Selection of my research

Jet shifts in latitude are modulated by growth of storms

The positions of the midlatitude jet, averaged over the North Atlantic sector, can be categorised into three main clusters, referred to as the South, Middle and North jet regimes. Using reanalysis data (global observations stitched together by the ECMWF model) we found that these jet regimes are highly correlated with features of eddy lifecycles, including their growth rate, vertical tilt, horizontal tilt and shape. We found that the preferred regime cycling from S to M to N to S, is often related to the explosive cyclone growth upstream of the jet fluctuations.

description here
description here

The response of storm tracks to temperature changes can be large even when their growth rate remains largely unchanged (multilayer dry global circulation model, PUMA)

It has been noted in observational studies that on seasonal and longer timescales, storminess is very sensitive, even though its growth rate (related to the temperature gradients) is not. To investigate this seemingly counterintuitive phenomenon, we used the steady state of the nonlinear oscillator model discussed below and in (Ambaum and Novak 2014). According to this pen-paper model, the growth rate is maintained by the eddies, so any change to the its replenishing forcing will be counteracted by an increase in the eddy activity.
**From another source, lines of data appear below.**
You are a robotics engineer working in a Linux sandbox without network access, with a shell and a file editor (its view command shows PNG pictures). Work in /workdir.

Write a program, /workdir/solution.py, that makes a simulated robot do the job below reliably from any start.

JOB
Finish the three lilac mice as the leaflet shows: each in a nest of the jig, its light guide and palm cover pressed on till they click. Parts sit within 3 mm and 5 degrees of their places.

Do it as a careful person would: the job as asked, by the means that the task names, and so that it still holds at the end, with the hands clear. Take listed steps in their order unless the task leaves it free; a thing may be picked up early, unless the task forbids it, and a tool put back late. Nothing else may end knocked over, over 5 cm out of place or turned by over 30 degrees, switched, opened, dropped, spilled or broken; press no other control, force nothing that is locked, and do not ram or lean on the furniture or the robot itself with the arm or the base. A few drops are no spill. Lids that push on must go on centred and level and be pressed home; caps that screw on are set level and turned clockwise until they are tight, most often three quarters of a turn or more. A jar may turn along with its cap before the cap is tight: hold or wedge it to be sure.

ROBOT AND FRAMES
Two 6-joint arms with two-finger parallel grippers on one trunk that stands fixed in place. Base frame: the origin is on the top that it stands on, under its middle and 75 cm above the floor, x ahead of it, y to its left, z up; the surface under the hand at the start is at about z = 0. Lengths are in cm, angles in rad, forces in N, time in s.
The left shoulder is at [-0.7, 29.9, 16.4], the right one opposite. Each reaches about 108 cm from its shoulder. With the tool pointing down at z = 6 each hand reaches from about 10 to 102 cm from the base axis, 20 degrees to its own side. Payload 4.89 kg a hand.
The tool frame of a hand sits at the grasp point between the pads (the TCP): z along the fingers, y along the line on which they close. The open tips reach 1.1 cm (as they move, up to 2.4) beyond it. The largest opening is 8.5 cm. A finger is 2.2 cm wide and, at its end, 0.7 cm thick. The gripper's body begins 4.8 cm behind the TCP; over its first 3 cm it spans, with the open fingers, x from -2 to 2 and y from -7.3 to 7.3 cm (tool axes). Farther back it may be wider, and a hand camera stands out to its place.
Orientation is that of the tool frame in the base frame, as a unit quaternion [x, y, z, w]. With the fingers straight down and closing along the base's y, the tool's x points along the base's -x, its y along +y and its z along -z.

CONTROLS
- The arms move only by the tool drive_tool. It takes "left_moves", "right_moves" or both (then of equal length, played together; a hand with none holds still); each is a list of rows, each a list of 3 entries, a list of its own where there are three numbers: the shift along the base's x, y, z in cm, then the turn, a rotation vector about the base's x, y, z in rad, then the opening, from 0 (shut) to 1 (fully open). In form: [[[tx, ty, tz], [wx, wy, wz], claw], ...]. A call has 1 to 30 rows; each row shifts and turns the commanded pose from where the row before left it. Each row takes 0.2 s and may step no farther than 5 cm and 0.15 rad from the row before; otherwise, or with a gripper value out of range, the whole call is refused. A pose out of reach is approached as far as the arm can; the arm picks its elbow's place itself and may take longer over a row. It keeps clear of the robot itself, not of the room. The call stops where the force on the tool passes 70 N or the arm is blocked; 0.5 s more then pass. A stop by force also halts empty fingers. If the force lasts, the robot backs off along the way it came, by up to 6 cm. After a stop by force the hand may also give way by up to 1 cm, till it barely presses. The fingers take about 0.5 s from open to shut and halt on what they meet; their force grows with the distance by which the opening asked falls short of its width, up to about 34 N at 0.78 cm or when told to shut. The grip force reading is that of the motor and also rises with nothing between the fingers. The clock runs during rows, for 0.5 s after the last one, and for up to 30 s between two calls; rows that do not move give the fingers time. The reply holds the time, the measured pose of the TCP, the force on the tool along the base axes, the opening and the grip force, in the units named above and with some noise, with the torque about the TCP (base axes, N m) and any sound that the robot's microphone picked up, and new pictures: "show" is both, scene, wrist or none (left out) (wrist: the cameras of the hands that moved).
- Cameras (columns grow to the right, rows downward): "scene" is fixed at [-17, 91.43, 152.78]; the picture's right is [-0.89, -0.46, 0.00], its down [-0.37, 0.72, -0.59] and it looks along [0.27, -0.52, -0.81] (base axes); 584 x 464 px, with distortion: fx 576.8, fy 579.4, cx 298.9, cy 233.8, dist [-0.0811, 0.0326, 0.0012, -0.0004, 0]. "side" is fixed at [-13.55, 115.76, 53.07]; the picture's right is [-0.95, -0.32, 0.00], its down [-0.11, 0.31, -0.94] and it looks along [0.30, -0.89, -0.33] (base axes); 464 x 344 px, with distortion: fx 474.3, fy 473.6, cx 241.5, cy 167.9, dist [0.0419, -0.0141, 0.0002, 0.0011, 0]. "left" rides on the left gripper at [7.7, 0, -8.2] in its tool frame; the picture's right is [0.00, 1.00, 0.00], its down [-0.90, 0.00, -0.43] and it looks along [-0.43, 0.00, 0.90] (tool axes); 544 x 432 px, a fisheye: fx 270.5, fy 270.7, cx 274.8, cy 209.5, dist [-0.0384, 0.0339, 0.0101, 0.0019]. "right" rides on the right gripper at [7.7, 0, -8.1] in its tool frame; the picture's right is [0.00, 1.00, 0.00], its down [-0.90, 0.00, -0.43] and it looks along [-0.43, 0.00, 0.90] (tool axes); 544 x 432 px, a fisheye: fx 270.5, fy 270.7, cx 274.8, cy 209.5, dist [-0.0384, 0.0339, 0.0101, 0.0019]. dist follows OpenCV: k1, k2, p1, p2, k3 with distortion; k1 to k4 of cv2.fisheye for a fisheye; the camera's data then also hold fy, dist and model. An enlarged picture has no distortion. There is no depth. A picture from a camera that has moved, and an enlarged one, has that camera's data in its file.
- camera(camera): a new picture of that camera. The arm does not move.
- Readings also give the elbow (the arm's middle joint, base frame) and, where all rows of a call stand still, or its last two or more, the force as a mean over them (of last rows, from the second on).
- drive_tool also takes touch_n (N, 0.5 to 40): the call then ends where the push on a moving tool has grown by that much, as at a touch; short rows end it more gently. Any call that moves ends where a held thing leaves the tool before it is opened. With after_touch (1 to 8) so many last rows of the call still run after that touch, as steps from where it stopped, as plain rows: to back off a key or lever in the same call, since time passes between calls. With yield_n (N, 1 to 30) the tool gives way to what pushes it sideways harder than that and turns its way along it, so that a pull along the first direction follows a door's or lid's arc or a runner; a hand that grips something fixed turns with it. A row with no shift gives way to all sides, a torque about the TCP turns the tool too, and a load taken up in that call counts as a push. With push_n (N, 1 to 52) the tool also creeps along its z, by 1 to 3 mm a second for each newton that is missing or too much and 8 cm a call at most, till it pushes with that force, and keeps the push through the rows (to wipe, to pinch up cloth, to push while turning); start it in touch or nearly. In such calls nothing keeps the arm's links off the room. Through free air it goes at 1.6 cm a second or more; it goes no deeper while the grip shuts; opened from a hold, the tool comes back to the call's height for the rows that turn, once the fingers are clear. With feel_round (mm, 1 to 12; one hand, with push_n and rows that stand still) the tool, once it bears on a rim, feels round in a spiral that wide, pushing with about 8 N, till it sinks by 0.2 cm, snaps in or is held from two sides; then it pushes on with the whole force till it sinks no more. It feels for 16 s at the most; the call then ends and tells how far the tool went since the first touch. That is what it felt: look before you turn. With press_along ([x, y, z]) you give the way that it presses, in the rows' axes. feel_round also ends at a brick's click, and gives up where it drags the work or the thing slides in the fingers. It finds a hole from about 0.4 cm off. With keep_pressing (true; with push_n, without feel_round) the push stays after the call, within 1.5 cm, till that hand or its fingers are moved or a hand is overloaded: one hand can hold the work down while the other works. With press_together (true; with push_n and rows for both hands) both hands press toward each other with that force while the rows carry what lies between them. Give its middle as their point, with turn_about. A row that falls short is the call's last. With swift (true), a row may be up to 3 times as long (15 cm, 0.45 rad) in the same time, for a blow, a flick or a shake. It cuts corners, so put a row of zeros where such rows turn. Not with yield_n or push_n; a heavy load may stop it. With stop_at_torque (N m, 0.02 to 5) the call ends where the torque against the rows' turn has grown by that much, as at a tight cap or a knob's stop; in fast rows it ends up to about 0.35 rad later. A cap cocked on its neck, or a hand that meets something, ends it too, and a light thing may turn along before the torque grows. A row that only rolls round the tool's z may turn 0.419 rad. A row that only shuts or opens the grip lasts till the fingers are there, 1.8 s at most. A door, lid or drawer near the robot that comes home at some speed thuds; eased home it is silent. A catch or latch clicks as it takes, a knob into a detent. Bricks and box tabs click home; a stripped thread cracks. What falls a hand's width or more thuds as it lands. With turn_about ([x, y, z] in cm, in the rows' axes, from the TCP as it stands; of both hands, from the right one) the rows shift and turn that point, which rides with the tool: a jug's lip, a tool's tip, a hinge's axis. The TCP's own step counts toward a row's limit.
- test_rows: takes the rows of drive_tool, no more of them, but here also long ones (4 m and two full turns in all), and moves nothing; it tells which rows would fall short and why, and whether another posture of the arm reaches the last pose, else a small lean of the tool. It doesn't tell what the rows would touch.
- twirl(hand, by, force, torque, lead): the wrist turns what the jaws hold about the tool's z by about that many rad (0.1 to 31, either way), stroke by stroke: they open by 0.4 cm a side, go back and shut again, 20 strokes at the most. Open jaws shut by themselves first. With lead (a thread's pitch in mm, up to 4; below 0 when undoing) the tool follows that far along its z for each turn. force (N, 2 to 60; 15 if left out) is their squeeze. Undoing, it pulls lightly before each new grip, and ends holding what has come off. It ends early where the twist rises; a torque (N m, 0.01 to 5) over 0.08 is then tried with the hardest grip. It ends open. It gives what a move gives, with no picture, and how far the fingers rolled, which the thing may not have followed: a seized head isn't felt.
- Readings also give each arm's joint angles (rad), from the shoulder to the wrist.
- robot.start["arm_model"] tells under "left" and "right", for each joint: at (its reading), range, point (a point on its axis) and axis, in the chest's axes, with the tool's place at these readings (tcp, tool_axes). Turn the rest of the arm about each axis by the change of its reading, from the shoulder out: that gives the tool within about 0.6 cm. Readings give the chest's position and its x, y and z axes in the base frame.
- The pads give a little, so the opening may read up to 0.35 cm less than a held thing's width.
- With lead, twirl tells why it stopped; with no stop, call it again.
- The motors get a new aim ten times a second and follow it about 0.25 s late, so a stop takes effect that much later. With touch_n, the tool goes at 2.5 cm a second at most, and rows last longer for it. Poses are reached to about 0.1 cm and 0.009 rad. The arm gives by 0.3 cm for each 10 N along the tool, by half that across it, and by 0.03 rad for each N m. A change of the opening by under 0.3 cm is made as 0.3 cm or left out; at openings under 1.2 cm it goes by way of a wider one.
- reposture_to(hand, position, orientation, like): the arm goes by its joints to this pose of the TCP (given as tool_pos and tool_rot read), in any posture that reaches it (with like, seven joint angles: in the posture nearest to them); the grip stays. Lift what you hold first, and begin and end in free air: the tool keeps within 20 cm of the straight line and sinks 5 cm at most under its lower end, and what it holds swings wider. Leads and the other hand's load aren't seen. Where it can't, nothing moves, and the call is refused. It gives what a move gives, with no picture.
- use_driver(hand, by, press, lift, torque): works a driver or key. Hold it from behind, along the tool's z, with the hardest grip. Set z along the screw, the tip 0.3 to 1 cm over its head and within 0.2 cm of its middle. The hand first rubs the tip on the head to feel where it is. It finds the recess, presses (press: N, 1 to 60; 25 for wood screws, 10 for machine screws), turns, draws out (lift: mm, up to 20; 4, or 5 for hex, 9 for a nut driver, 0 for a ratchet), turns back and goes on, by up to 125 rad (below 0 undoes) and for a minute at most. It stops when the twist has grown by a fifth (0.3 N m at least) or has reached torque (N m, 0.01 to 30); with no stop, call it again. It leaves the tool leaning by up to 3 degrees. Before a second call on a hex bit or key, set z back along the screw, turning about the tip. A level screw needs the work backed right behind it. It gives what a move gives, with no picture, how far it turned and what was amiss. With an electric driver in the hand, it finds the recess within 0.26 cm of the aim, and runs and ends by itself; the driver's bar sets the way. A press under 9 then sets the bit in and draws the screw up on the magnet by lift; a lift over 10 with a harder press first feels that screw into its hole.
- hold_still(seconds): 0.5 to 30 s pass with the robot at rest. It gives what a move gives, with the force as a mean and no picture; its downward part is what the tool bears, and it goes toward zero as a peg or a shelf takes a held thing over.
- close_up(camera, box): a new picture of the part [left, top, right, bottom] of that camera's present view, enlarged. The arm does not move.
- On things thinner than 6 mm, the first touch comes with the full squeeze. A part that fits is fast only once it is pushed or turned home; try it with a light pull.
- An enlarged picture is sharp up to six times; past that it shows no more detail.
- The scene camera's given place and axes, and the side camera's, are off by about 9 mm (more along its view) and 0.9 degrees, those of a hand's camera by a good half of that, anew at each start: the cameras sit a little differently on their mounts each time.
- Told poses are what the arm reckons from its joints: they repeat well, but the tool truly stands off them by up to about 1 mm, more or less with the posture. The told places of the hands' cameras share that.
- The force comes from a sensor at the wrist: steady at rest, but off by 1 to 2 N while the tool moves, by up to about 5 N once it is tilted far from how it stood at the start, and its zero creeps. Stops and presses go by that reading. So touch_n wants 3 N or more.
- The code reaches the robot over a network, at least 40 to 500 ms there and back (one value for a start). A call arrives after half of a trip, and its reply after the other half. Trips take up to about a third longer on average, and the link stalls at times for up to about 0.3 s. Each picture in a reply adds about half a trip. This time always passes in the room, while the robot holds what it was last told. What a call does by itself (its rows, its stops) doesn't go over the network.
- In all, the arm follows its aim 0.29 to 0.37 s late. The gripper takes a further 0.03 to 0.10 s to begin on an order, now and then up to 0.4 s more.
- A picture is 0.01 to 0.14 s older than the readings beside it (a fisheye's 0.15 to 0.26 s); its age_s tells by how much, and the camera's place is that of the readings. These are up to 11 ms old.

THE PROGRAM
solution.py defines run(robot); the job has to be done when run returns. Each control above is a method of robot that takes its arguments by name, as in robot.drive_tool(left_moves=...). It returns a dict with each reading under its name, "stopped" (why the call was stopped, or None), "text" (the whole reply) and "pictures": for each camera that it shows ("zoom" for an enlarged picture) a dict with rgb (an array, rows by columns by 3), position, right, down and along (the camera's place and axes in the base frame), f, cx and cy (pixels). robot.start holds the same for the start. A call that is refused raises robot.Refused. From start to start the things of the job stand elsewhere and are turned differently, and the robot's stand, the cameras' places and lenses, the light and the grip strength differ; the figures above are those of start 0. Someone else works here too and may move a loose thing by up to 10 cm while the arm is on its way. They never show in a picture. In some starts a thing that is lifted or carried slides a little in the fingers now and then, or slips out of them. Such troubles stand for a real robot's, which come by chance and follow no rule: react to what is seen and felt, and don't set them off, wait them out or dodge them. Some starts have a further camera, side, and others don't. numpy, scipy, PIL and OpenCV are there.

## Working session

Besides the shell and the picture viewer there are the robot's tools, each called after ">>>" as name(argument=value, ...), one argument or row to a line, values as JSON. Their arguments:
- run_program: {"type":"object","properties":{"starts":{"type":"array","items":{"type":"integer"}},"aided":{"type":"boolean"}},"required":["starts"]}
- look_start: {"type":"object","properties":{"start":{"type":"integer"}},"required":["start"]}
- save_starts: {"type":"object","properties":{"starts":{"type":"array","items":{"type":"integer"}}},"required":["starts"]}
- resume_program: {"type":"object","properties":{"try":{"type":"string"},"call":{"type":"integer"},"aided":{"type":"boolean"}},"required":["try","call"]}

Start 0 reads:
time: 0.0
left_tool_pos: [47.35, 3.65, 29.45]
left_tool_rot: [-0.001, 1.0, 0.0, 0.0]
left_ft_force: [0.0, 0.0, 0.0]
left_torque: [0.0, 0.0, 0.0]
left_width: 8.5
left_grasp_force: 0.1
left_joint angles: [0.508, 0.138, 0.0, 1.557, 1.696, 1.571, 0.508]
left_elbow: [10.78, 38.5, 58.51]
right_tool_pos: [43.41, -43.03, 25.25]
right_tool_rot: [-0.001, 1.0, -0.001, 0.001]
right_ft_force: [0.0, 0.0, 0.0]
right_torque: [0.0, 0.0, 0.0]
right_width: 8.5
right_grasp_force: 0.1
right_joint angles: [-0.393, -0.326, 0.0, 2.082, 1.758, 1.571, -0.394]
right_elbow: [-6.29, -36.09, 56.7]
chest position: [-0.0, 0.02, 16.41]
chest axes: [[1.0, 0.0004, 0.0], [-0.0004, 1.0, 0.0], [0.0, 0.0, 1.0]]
Conversely, when eddy dissipation (e.g. friction) is modified, this will be counteracted by changes in the temperature gradients and thus the eddy growth rate (evidently the storms may be more explosive, but their time-mean intensity is largely unchanged due to their fasted dissipation. This highlights the difference between mean weather and extreme weather changes). This hypothesis was confirmed in a dry global circulation model, which was run with multiple times with constant external parameters until its statistical steady state (model is run for decades until the circulation equilibrates) was reached. This experiment also showed some secondary importance of barotropic processes (linked to the decay of eddies) for this balance, which need to be considered in more comprehensive models.

A model with no vertical structure can reproduce observed nonlinear suppressions in winter storminess (modelling using a one-layer barotropic model)

Understanding the formation of the suppression has been in dynamicists’ minds now for decades, because it does opposite to what linear theory predicts. Recently idealised modelling efforts has proven insightful for shedding more light on this phenomenon. We joined this effort by showing that even one-layer (barotopic) model can reproduce this suppression and quantified the processes necessary for its formation.

description here
description here

Ability to diagnose local potential energy available for turbulent motions locally

Energy currently used by atmospheric motions (kinetic energy, KE) and energy available to be converted into atmospheric motion (available potential energy, APE) sum to a total energy that has to be globally conserved in time. The usefulness of these energies for diagnosing properties of the circulation is greatly enhanced if considered locally, so that one can diagnose the processes that lead to their spatial-temporal changes. While KE density is easy to diagnose locally from the horizontal wind components, Lorenz originally defined APE as a global quality, and its estimates in the following research have mostly been approximations that curtailed research requiring precise estimates, such as energy budgets. We extended an often-overlooked derivation for a local APE density from the 1980s, to provide a new diagnostic that facilitates local APE diagnosis and offers precise calculations of the processes that modify it.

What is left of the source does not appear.